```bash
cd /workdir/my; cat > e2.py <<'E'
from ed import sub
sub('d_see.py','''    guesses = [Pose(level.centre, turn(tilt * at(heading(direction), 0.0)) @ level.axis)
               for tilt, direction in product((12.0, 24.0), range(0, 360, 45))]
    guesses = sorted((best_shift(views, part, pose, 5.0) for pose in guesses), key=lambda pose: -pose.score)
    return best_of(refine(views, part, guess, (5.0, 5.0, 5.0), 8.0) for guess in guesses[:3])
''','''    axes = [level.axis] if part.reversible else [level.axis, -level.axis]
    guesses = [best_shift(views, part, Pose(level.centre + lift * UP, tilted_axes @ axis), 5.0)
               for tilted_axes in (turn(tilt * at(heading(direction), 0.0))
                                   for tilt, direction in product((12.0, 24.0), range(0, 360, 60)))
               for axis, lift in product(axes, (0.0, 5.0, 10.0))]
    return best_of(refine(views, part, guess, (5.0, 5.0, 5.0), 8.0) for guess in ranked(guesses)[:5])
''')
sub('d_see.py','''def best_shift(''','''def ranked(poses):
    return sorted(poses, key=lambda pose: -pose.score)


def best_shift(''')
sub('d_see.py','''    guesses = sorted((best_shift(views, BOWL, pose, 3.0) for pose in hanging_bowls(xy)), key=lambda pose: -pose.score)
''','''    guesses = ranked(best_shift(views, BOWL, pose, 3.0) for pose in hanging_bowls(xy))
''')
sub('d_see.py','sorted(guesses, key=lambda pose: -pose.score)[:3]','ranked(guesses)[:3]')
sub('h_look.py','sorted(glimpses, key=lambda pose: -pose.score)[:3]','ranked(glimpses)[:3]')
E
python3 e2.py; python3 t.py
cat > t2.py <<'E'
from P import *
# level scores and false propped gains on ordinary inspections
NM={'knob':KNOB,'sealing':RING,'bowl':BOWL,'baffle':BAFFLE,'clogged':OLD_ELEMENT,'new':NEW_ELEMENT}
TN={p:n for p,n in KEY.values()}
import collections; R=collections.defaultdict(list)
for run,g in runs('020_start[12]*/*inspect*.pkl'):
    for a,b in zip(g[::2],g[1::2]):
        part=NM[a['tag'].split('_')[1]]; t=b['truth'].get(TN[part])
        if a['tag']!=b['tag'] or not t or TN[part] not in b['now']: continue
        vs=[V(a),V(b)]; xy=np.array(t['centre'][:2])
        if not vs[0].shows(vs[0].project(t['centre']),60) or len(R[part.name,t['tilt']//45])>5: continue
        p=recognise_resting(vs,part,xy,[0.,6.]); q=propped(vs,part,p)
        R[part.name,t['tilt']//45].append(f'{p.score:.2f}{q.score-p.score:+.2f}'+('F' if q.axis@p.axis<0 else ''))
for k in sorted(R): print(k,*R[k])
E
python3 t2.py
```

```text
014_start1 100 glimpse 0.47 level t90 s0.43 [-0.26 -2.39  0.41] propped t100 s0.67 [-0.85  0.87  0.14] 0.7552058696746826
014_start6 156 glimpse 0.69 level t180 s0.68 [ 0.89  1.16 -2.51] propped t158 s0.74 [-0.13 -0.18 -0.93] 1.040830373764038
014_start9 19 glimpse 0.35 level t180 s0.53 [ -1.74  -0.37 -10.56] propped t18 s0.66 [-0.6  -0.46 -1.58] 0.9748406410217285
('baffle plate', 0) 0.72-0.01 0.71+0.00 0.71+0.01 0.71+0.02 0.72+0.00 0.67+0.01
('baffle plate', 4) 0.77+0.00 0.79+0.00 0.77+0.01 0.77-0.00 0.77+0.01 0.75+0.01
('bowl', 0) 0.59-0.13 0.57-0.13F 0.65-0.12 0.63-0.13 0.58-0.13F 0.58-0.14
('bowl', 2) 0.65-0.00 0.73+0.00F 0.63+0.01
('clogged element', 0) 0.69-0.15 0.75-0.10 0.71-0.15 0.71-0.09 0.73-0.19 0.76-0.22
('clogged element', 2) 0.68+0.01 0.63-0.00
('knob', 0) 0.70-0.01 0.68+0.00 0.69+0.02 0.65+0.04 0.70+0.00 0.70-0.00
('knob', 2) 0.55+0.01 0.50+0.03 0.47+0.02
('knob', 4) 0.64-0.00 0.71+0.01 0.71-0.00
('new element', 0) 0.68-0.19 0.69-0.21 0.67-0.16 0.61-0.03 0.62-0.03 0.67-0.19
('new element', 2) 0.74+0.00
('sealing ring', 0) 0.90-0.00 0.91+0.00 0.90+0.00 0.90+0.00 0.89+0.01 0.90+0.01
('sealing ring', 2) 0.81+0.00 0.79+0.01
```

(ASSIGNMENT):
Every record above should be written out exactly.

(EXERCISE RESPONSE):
```bash
cd /workdir/my; cat > e2.py <<'E'
from ed import sub
sub('d_see.py','''    guesses = [Pose(level.centre, turn(tilt * at(heading(direction), 0.0)) @ level.axis)
               for tilt, direction in product((12.0, 24.0), range(0, 360, 45))]
    guesses = sorted((best_shift(views, part, pose, 5.0) for pose in guesses), key=lambda pose: -pose.score)
    return best_of(refine(views, part, guess, (5.0, 5.0, 5.0), 8.0) for guess in guesses[:3])
''','''    axes = [level.axis] if part.reversible else [level.axis, -level.axis]
    guesses = [best_shift(views, part, Pose(level.centre + lift * UP, tilted_axes @ axis), 5.0)
               for tilted_axes in (turn(tilt * at(heading(direction), 0.0))
                                   for tilt, direction in product((12.0, 24.0), range(0, 360, 60)))
               for axis, lift in product(axes, (0.0, 5.0, 10.0))]
    return best_of(refine(views, part, guess, (5.0, 5.0, 5.0), 8.0) for guess in ranked(guesses)[:5])
''')
sub('d_see.py','''def best_shift(''','''def ranked(poses):
    return sorted(poses, key=lambda pose: -pose.score)


def best_shift(''')
sub('d_see.py','''    guesses = sorted((best_shift(views, BOWL, pose, 3.0) for pose in hanging_bowls(xy)), key=lambda pose: -pose.score)
''','''    guesses = ranked(best_shift(views, BOWL, pose, 3.0) for pose in hanging_bowls(xy))
''')
sub('d_see.py','sorted(guesses, key=lambda pose: -pose.score)[:3]','ranked(guesses)[:3]')
sub('h_look.py','sorted(glimpses, key=lambda pose: -pose.score)[:3]','ranked(glimpses)[:3]')
E
python3 e2.py; python3 t.py
cat > t2.py <<'E'
from P import *
# level scores and false propped gains on ordinary inspections
NM={'knob':KNOB,'sealing':RING,'bowl':BOWL,'baffle':BAFFLE,'clogged':OLD_ELEMENT,'new':NEW_ELEMENT}
TN={p:n for p,n in KEY.values()}
import collections; R=collections.defaultdict(list)
for run,g in runs('020_start[12]*/*inspect*.pkl'):
    for a,b in zip(g[::2],g[1::2]):
        part=NM[a['tag'].split('_')[1]]; t=b['truth'].get(TN[part])
        if a['tag']!=b['tag'] or not t or TN[part] not in b['now']: continue
        vs=[V(a),V(b)]; xy=np.array(t['centre'][:2])
        if not vs[0].shows(vs[0].project(t['centre']),60) or len(R[part.name,t['tilt']//45])>5: continue
        p=recognise_resting(vs,part,xy,[0.,6.]); q=propped(vs,part,p)
        R[part.name,t['tilt']//45].append(f'{p.score:.2f}{q.score-p.score:+.2f}'+('F' if q.axis@p.axis<0 else ''))
for k in sorted(R): print(k,*R[k])
E
python3 t2.py
```

```text
014_start1 100 glimpse 0.47 level t90 s0.43 [-0.26 -2.39  0.41] propped t100 s0.67 [-0.85  0.87  0.14] 0.7552058696746826
014_start6 156 glimpse 0.69 level t180 s0.68 [ 0.89  1.16 -2.51] propped t158 s0.74 [-0.13 -0.18 -0.93] 1.040830373764038
014_start9 19 glimpse 0.35 level t180 s0.53 [ -1.74  -0.37 -10.56] propped t18 s0.66 [-0.6  -0.46 -1.58] 0.9748406410217285
('baffle plate', 0) 0.72-0.01 0.71+0.00 0.71+0.01 0.71+0.02 0.72+0.00 0.67+0.01
('baffle plate', 4) 0.77+0.00 0.79+0.00 0.77+0.01 0.77-0.00 0.77+0.01 0.75+0.01
('bowl', 0) 0.59-0.13 0.57-0.13F 0.65-0.12 0.63-0.13 0.58-0.13F 0.58-0.14
('bowl', 2) 0.65-0.00 0.73+0.00F 0.63+0.01
('clogged element', 0) 0.69-0.15 0.75-0.10 0.71-0.15 0.71-0.09 0.73-0.19 0.76-0.22
('clogged element', 2) 0.68+0.01 0.63-0.00
('knob', 0) 0.70-0.01 0.68+0.00 0.69+0.02 0.65+0.04 0.70+0.00 0.70-0.00
('knob', 2) 0.55+0.01 0.50+0.03 0.47+0.02
('knob', 4) 0.64-0.00 0.71+0.01 0.71-0.00
('new element', 0) 0.68-0.19 0.69-0.21 0.67-0.16 0.61-0.03 0.62-0.03 0.67-0.19
('new element', 2) 0.74+0.00
('sealing ring', 0) 0.90-0.00 0.91+0.00 0.90+0.00 0.90+0.00 0.89+0.01 0.90+0.01
('sealing ring', 2) 0.81+0.00 0.79+0.01
```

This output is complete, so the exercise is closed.